In November 1965 verbleef Gerard Reve enige dagen in het Noord-Brabantse kerkdorp Son en Breugel, alwaar hij op de avond van de 9de voorlas uit zijn werk voor de Sonse afdeling van de Maatschappij tot Nut van het Algemeen. De volgende dag hield Reve in de naburige stad Eindhoven 's avonds opnieuw een voordracht, zij het toen voor de plaatselijke persclub. (Zie hierover:
Brieven aan Frans Pannekoek, alias Bullie van der Knaak, 10.11.1965 en
Brieven aan Josine Meijer, 11.11.1965)
Beide avonden overnachtte Reve in Son bij een hem onbekende gastheer, Sjoerd de Vrij en zijn vrouw. Zij boden aan Reve onderdak op verzoek van Henk van E., in de brief aan Pannekoek aangeduid als 'die homofiel waarmede ik verleden week bij Pamphylia langs kwam.' Van E. en Reve zouden voor Pannekoek in de jaren daarna de nodige moeite doen, middels het aanprijzen van diens etsen en schilderijen bij mogelijk te interesseren kopers. - "(...) Nou ja, ik zal proberen die mensen iets aan hun verstand te brengen. Hij, De V. dus, heeft een stervende moeder in de Friese stad S., en komt dus binnenkort naar het Noorden, en dan komen wij, hij en ik, D.V., en als jij het goed vindt, bij jou langs."

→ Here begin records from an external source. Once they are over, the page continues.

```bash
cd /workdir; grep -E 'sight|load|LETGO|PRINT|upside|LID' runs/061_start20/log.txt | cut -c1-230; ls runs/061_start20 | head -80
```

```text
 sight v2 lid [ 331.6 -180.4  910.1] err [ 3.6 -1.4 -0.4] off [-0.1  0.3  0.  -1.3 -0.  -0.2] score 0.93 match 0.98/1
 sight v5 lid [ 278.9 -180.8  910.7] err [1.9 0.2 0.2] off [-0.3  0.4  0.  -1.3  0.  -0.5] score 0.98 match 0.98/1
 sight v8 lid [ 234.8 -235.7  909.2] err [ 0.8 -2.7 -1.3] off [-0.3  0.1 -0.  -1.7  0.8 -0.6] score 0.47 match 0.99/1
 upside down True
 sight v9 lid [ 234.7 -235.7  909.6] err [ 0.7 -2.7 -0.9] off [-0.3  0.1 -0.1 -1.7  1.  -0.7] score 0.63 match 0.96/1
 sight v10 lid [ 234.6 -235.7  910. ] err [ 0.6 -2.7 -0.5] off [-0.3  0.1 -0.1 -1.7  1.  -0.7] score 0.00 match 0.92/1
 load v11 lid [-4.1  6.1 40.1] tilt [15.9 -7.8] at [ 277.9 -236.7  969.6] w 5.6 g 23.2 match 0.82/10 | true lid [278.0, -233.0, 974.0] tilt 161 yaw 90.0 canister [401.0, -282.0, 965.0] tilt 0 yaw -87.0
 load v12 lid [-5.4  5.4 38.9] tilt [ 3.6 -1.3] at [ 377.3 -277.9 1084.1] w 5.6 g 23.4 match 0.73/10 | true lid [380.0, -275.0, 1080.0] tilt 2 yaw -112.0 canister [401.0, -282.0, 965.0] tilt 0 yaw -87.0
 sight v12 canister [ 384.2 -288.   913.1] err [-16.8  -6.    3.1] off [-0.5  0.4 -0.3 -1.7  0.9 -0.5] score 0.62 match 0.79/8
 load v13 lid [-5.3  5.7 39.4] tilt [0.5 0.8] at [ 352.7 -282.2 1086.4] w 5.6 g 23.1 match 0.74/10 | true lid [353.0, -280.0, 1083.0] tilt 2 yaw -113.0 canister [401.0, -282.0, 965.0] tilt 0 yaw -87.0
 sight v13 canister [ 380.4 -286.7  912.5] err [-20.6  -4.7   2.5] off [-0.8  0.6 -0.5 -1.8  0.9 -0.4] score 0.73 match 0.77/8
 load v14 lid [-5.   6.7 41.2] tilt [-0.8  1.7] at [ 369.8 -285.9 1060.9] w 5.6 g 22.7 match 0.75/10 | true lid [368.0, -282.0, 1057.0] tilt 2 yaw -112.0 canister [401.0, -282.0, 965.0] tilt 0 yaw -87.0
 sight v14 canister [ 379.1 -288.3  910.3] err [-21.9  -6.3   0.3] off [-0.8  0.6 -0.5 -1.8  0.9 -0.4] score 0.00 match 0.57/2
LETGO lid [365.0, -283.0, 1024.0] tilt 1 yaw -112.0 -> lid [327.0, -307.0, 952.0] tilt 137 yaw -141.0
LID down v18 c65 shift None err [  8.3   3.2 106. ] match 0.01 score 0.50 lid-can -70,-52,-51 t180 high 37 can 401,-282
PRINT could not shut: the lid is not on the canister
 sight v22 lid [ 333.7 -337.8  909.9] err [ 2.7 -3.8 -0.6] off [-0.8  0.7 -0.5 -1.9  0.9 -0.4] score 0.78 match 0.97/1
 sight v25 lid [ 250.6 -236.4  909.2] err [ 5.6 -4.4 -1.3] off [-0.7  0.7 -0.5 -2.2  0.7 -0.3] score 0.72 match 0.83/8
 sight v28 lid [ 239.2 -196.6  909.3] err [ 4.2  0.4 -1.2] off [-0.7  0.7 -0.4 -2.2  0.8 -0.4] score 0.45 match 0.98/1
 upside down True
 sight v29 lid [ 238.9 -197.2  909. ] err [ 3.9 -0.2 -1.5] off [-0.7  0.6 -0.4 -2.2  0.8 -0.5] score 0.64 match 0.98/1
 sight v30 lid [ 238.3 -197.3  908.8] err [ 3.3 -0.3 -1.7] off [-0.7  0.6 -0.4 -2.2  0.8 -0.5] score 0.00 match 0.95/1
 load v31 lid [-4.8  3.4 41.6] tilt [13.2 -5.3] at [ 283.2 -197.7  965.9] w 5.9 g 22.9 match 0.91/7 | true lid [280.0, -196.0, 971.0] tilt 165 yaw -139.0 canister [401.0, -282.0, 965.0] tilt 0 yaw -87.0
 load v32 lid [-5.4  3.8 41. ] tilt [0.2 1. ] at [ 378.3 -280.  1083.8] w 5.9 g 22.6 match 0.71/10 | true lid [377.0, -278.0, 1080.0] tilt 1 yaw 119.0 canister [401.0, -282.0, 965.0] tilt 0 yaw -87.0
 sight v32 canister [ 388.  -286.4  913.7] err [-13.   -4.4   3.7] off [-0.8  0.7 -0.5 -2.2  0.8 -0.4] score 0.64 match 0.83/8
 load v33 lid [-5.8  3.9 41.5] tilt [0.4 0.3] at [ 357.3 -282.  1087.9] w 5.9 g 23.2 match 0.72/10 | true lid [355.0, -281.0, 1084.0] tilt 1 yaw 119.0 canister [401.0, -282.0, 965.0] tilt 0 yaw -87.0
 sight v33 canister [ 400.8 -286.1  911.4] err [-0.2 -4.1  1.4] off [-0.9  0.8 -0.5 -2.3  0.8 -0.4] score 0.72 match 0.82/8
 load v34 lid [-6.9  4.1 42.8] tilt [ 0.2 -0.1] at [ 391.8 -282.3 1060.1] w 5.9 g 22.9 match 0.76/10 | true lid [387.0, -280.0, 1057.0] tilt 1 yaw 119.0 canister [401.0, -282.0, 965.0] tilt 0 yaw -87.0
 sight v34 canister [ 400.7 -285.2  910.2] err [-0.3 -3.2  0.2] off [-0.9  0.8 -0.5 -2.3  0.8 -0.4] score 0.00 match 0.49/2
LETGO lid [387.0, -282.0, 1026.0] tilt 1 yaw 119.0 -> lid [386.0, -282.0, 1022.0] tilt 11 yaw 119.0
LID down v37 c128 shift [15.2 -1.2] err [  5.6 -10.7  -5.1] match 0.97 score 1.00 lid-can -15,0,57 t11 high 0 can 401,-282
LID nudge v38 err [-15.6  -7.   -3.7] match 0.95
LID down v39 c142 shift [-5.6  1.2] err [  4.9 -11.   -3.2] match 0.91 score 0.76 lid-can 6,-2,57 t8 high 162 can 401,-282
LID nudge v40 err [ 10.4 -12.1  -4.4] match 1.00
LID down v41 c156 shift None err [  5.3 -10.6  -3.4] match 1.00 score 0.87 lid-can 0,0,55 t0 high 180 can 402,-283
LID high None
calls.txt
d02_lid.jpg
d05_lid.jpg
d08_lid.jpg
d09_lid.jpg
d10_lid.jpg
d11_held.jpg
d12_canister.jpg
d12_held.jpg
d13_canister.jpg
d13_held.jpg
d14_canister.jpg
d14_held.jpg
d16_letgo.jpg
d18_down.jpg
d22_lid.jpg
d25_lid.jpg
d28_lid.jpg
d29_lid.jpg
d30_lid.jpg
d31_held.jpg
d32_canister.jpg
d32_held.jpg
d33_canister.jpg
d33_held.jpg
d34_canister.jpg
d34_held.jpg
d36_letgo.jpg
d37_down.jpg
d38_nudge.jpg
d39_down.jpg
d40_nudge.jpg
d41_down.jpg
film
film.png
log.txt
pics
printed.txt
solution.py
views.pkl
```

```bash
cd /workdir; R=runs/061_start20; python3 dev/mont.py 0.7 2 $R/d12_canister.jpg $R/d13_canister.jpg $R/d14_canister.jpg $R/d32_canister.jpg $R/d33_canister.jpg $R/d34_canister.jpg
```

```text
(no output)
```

Het Zorgeloze Kunstenaarsvolkje II
De V., bij monde van Van E., heeft opgebeld uit S.,
en koopt misschien van Bullie van der K. een doek
genaamd Fries Winterlandschap.
Als het maar past bij het behang.
Indien het werkelijk lukt, is het wel fijn,
en zoekt Pamphylia geen peuken uit de asbak meer,
maar krijgt van doktertje geheime kruiden,
want haar gleufje is van slag.
Ze komen Maandag, ik bedoel uit S.,
tenminste als het weer niet tegen zit.
Het sneeuwt nog steeds.
Uitkijkend op het lege land weet ik, dat alles wat ik zie
en denk, en doe, en maak, en ben,
vergaat, behalve U.
[In Verzamelde Gedichten ontsiert een slordig vraagteken het vermoedelijke jaar van ontstaan van het vers (1964?). In
Archief Reve (1961-1980) staat immers een precieze datum vermeld, te weten 20 November 1965. Verschillen in de onderverdeling van de tekst en een grover woordgebruik in regel acht, terzijde gelaten.]
Drie jaar later noemt Reve in de brieven aan Pannekoek herhaaldelijk de naam van hun wederzijdse kennis, juist waar het gaat over zijn ziektevoortschrijding.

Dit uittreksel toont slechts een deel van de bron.